The news of a kidnapping

The house of Najam Sethi and Jugnu Mohsin, the couple who run The Friday Times newsweekly out of Lahore, was invaded on 8 May by men claiming to be from the Inter-Services Intelligence (ISI), even though many of them were in Punjab Police uniform. They beat up the private security guards, locked jugnu Mohsin in the bathroom and took away Najam Sethi without indicating charges.

The next day, Asma Jehangir, the well-known human rights lawyer, approached the Lahore High Court on behalf of Jugnu Mohsin and was reported to have called the event a kidnapping by the state. The Lahore High Court directed the government to explain itself (but did not order it to produce the detainee). The advocate general of Punjab pleaded ignorance of the whereabouts of Sethi. Meanwhile, the federal government in Islamabad stated that the arrest had been made "in connection" with the report the Pakistani high commissioner to India had given on Sethi's speech in Delhi (see following pages). Subsequently, an interior ministry spokesman admitted that Sethi was in the custody of the ISI, whereupon it argued that since the ISI is a military agency, Sethi cannot be produced before a civilian court in a habeas corpus petition.

Such explanations apart, it is clear that what Najam Sethi said in Delhi before an India International Centre (IIC) crowd had very little to do with his being picked up.
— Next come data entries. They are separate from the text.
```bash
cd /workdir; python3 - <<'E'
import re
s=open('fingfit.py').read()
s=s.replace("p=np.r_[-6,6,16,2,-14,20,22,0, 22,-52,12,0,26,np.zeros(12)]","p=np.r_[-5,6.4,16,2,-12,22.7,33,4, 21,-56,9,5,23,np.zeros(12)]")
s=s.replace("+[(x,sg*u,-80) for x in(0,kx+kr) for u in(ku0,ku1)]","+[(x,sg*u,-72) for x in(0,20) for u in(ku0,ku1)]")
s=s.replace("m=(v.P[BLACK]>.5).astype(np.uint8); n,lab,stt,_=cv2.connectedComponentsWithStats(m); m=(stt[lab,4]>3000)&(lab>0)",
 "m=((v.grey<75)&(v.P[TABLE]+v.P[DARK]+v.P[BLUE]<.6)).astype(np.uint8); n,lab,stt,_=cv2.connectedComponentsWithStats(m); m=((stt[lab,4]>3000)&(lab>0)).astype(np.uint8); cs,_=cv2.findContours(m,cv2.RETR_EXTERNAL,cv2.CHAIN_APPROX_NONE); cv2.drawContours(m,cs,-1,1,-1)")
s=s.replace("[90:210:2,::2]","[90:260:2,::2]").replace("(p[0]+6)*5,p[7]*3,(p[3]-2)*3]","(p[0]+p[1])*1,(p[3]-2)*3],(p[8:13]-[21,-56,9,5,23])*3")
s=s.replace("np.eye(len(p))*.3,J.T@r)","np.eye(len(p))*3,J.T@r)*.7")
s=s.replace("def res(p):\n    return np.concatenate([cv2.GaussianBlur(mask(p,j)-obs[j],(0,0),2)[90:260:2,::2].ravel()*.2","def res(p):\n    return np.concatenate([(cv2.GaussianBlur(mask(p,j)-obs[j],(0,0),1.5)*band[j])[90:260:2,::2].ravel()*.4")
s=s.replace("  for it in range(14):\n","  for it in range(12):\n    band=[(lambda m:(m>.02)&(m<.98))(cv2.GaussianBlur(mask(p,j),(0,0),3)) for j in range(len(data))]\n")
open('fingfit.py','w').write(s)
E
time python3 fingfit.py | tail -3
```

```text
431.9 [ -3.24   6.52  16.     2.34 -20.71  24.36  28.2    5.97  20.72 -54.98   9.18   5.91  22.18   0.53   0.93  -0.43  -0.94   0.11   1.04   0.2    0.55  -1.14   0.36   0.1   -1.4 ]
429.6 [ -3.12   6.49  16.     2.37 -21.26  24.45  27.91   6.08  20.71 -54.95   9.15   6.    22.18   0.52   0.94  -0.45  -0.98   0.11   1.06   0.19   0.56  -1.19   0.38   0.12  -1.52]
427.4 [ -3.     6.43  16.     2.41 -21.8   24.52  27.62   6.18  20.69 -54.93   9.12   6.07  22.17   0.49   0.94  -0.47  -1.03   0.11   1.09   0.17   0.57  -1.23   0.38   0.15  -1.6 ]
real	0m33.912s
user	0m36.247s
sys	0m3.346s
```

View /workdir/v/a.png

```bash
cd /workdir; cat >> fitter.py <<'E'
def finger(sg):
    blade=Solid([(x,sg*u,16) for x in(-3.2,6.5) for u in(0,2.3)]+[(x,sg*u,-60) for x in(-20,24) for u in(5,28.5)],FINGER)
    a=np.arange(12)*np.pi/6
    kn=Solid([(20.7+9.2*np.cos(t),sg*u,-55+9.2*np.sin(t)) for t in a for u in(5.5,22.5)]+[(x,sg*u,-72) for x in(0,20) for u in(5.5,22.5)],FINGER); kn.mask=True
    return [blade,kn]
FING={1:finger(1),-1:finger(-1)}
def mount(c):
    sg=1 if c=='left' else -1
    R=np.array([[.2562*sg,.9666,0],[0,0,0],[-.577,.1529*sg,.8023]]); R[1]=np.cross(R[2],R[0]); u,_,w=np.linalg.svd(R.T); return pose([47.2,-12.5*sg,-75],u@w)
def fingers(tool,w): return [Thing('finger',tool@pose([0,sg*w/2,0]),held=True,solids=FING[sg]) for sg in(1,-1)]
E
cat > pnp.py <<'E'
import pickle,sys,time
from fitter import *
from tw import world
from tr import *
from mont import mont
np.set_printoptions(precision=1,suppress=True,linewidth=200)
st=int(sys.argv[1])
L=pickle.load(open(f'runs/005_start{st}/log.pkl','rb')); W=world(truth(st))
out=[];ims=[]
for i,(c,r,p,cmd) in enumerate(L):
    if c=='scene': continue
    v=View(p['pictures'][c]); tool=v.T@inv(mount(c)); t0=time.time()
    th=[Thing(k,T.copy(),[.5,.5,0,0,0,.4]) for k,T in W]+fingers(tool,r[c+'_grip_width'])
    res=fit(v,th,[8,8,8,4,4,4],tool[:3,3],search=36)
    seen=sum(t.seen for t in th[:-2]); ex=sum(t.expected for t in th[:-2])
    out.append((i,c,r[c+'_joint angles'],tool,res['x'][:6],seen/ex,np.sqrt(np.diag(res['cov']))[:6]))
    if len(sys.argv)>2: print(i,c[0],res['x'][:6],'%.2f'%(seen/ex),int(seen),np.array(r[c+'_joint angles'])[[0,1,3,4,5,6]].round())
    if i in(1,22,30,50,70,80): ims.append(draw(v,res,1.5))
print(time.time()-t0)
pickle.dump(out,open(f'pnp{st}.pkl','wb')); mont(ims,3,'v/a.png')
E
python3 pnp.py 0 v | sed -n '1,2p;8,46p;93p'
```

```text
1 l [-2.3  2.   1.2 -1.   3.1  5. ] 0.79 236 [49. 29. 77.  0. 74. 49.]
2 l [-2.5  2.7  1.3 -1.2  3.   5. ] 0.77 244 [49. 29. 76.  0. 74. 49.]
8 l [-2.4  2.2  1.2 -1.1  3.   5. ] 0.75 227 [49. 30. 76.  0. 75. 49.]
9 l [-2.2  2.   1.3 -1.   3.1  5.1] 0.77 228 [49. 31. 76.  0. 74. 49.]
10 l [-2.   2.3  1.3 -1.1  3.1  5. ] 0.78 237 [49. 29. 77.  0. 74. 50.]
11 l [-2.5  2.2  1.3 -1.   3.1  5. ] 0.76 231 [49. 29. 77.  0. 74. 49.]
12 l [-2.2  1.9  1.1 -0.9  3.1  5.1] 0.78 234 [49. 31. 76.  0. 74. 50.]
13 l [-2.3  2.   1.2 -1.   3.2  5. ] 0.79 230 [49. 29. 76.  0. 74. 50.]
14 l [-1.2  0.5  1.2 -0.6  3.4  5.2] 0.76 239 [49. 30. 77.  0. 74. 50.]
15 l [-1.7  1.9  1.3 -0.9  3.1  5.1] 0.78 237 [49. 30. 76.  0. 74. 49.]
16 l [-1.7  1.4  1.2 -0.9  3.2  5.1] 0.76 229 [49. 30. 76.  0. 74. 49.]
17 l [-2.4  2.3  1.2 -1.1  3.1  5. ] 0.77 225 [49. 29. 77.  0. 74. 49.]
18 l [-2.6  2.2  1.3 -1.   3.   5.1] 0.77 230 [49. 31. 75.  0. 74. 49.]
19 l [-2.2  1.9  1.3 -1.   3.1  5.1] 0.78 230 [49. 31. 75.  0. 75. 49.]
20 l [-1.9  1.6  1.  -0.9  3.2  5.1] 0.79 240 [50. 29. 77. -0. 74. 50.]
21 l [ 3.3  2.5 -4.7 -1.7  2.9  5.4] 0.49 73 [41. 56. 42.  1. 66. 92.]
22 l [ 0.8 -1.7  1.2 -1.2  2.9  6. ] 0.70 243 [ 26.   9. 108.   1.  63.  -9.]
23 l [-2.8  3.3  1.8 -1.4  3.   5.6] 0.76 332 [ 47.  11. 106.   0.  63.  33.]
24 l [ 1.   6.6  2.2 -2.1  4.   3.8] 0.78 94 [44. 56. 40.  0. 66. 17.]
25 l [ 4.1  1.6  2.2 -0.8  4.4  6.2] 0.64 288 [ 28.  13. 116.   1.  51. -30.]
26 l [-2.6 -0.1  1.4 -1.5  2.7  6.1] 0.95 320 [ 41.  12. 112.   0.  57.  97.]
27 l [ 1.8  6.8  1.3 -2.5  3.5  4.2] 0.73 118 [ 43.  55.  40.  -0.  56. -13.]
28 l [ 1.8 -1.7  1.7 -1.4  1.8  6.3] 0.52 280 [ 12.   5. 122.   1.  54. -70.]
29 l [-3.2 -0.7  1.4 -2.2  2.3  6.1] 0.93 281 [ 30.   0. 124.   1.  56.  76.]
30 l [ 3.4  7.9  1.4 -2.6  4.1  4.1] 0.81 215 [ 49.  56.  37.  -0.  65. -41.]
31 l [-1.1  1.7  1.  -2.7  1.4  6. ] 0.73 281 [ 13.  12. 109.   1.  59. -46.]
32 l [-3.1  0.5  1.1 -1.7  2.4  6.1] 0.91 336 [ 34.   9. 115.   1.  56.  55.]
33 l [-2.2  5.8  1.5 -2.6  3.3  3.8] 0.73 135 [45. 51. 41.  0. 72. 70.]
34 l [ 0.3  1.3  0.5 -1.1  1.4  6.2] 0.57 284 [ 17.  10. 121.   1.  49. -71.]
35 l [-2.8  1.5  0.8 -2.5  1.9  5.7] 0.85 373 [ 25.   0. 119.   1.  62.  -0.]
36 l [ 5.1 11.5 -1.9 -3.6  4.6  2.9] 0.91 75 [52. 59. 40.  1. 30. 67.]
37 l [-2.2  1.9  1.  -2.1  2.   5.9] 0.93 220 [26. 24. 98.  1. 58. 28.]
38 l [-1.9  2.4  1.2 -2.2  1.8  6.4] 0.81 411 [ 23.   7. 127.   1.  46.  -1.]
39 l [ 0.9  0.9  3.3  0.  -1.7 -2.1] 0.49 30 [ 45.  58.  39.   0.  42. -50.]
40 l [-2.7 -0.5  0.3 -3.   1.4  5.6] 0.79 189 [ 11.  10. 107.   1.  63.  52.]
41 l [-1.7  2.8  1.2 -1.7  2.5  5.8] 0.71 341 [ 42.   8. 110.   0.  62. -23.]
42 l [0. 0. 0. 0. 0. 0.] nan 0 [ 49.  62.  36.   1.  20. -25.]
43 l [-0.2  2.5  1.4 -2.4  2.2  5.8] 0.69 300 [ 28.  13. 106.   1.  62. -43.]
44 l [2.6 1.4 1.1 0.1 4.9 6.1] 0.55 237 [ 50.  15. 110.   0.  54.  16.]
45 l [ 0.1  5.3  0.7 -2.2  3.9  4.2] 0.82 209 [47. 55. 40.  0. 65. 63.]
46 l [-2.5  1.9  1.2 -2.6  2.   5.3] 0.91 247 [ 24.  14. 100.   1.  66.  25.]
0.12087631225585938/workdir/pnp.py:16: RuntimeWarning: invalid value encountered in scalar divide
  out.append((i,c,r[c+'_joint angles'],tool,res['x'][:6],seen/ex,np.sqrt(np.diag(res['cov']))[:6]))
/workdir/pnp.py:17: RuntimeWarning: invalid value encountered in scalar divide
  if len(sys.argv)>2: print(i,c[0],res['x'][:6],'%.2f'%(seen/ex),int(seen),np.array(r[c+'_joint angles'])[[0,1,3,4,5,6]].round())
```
His address described Pakistan's ideological, economic, legal crises no better or worse than the daily debates in Pakistan's English-language editorial pages, and much of what he had said had already come out in his editorials, and in particular, at an address before the National Defence College earlier in the year.

The real reason can be traced tothe fact that The Friday Times has been stubbornly focusing on the financial shenanigans of the ruling Sharifs clan of Prime Minister Nawaz and his brother, Shahbaz, the chief minister of Punjab —unrepaid loans being the principal embarrassment. Najam Sethi had also given an interview to the BBC team preparing a documentary on the Sharifs. (Two other journalists who have spoken to the BBC have also been harassed: Imtiaz Alam of The News daily had his car set on fire, and Hussain Haqqani, also of The Friday Times, has been arrested. The magistrate's report said that Haqqani bore the marks of a beating.)

Lahore is one of the most insular cities of the Subcontinent, which is perhaps why Sethi's arrest and the invasion of his home and privacy, do not seem to have struck a chord. Najam Sethi and Jugnu Mohsin live in the upper-class enclave of Gulberg, which may be why the average Lahori found it easier to show unconcern.

Whatever the cause, few Lahoris seemed impressed with the argument that Najam Sethi's speech at Delhi's IIC was a double-edged rebuke. It actually chided the Indian establishment for its less-than-great-power habit of picking fights with Pakistan, its Kashmiri repression and for its insane initiatives in the arms race, one that will create an economically unstable Pakistan, which is bound to evolve as a terrible threat to its neighbour. Sethi had made threadbare the hypocrisy of the Indian offer for a no-first-strike nuclear weapons agreement and the rejection of the no-war-pact offer of Pakistan. Nor was anyone impressed, including the prime minister it seems, with the compliments Najam paid to Nawaz Sharif for his peace initiatives with India.

The sentiment a lot of people did express was that it is fine for Najam Sethi to speak his mind in Lahore, but not in Delhi. This may have to do with the perception that Sethi is politically active (he was a minister in the last caretaker government in 1996) and not a dissident above the political fray. It also has to do with the peculiar notion of territorialism that persists even in this digital age in a South Asia which is moving back to the feudal.

Sharif Scissorhands

Nawaz sharif and his men are turning out to be South Asia's Great Scissorhands. Having had some prominent members of the domestic press pulled up for showing them and the nation in what they perceive to be an unsavoury light, their wrath turned international with the seizure of the widely read and respected The Economist (of 22-28 May), for carrying a cover-story titled "The rot in Pakistan".

The Economist story, with a fierce-looking Sharif peering out of the cover against a Gothic-green background, detailed the chaos that is Pakistan today, and even went on to tell donors like the IMF, which by end-May wassupposed to loan USD 1.6 billion, not  to  release funds. "Pakistan under Mr Sharif is moving in the wrong direction. It seems perverse to give it more cash to speed it on its way," wrote the weekly.

The result: about 4000 copies of the magazine seized at Karachi airport.